By Reuven Blau / NY Daily News
Call it a cottage industry.
Yeshiva students and handymen are raking in a holiday bonanza by installing sukkahs, the temporary tabernacles that are a fixture of the Jewish Feast of Booths.
The Hebrew helpers charge about $200 to build the wooden and canvas outdoor sheds, where Orthodox Jews eat their meals during the week-long holiday, which starts at sundown Wednesday.
“It’s relatively good money,” said Mendy Schreiber, 28, who started his installation business 10 years ago.
“Most people don’t want to spend five hours on their free Sunday putting up their sukkahs.”
Schreiber uses a team of six amateur installers, mostly teens on break from yeshiva, to build hundreds of holy huts in Brooklyn and other boroughs every year.
The calls for help start coming in right after Labor Day, said Schreiber, who is in law school in Washington, D.C.
As a teen, Schreiber ran ads and got stores selling the temporary shelters to pass along his number to customers who needed installation assistance.
Those odd jobs have ballooned into a seasonal business that now nets the father of two, originally from Crown Heights, approximately $30,000 in annual profits.
“I get new calls every day,” he said.
He’s not alone.
There are signs posted all over Flatbush and Borough Park advertising the service. The business is so lucrative that one man from the Ukraine flies in for several weeks each year to get in on the action.
As for Schreiber, his client list includes some religious rock stars: the Park East Synagogue in Manhattan, and Rabbi Yaakov Perlow, the Novominsker rebbe and the head of the Agudath Israel in Borough Park.
It typically takes 1½ to 2 hours to put up the wood-plank shelters, which represent the temporary dwellings used by the Jews who fled Egypt during the time of Moses and spent 40 years wandering in the desert.
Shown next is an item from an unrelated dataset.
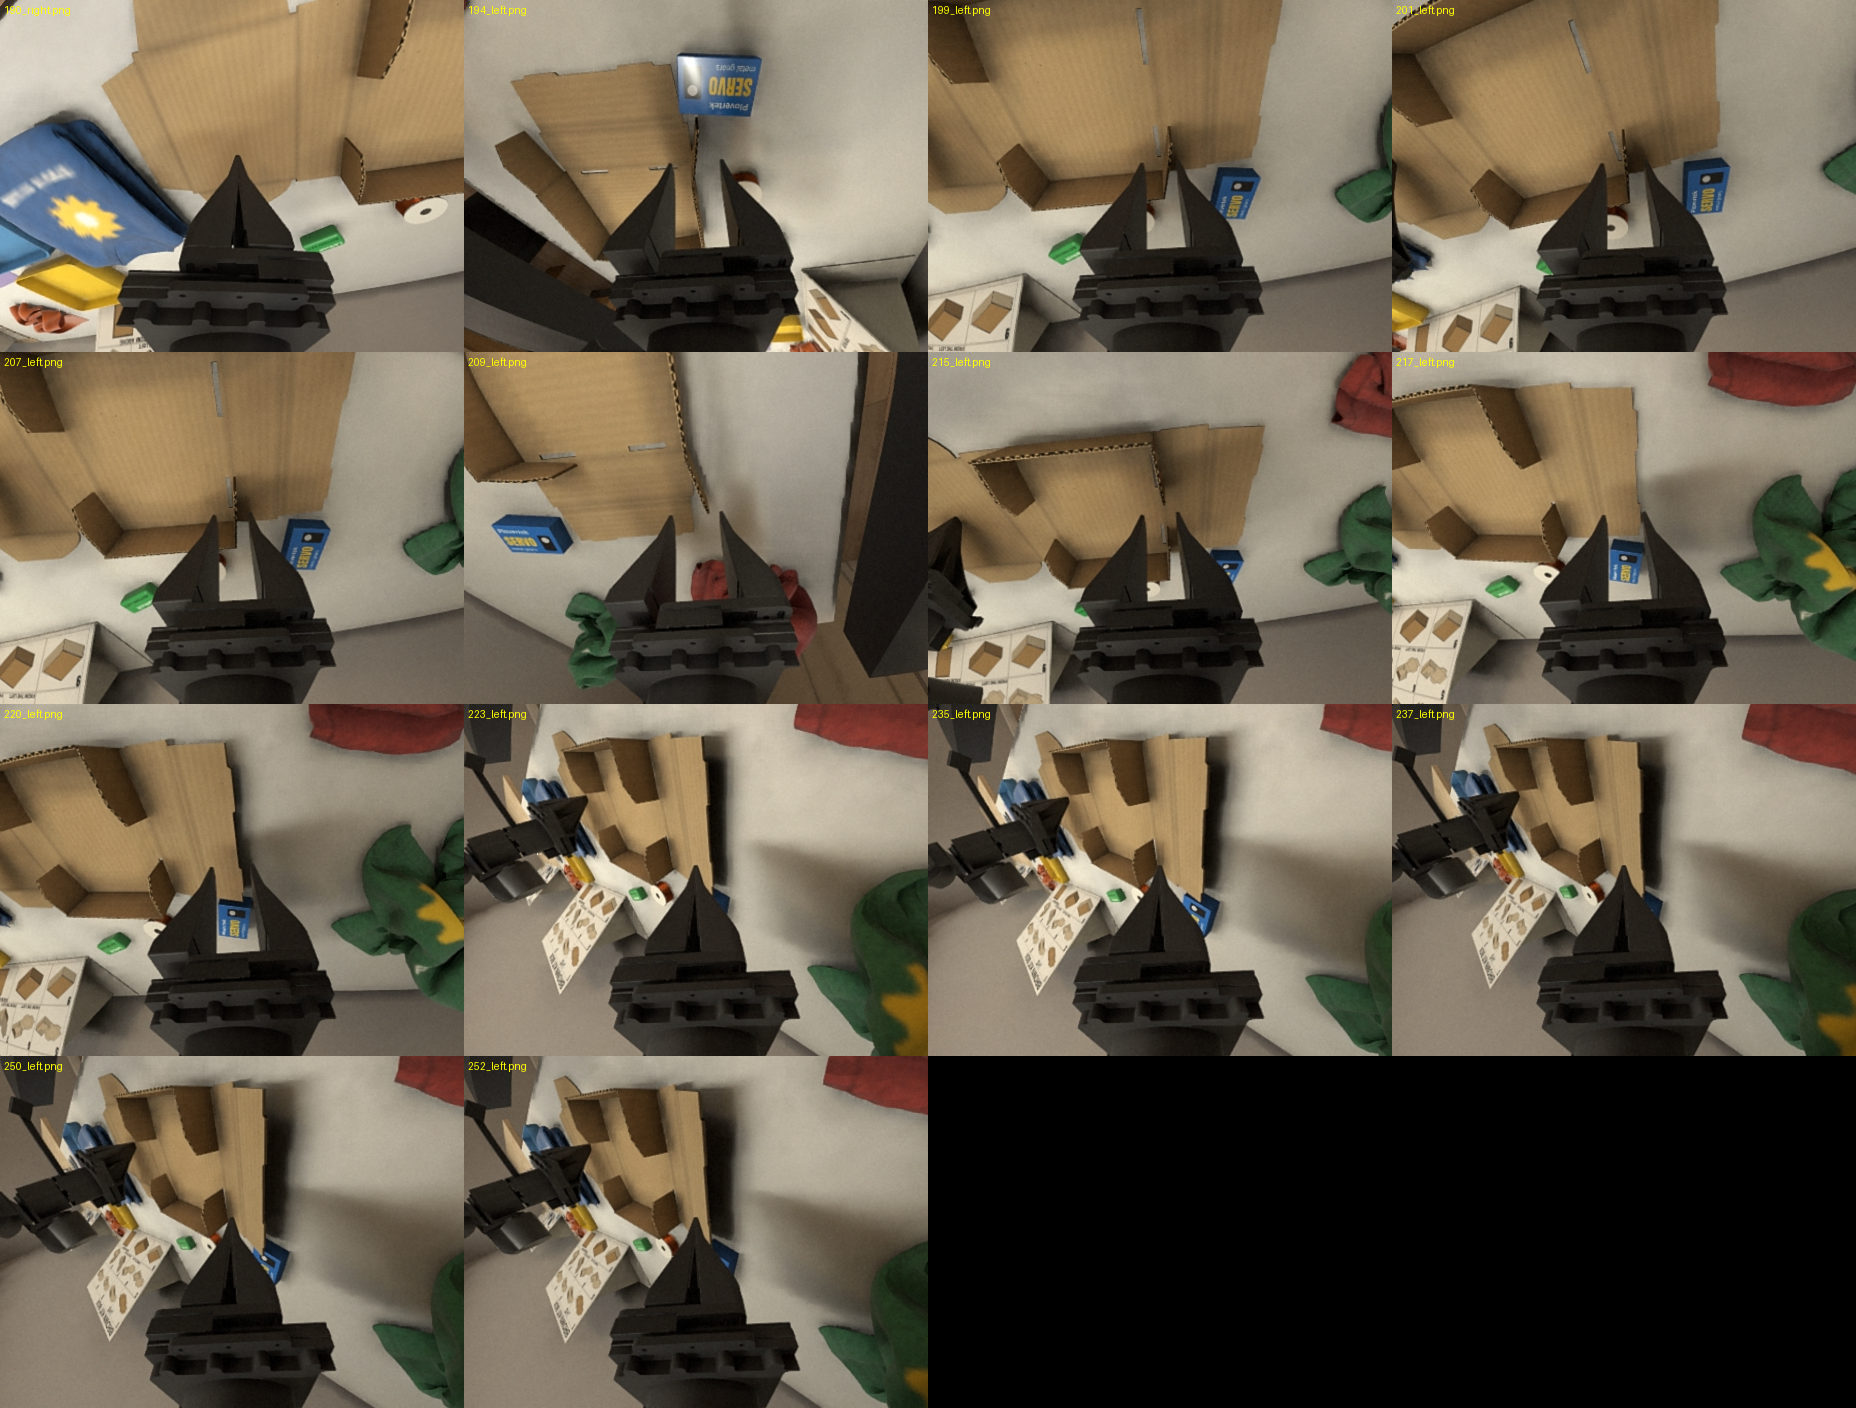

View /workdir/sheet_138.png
The holiday commemorates that period and celebrates the gathering of the harvest.
Some of the more elaborate sukkahs used by synagogues can take several hours to build, bringing in as much as $2,000 for those who do the job.
The business also has its hazards: each year, some cheaper or older sukkahs can topple in windy weather.
“That’s always interesting,” Schreiber said, noting that he doesn’t have a one-size-fits-all policy for handling complaints.
“It depends how they call and ask,” he said.
“If I get a call demanding something, I won’t be as receptive.”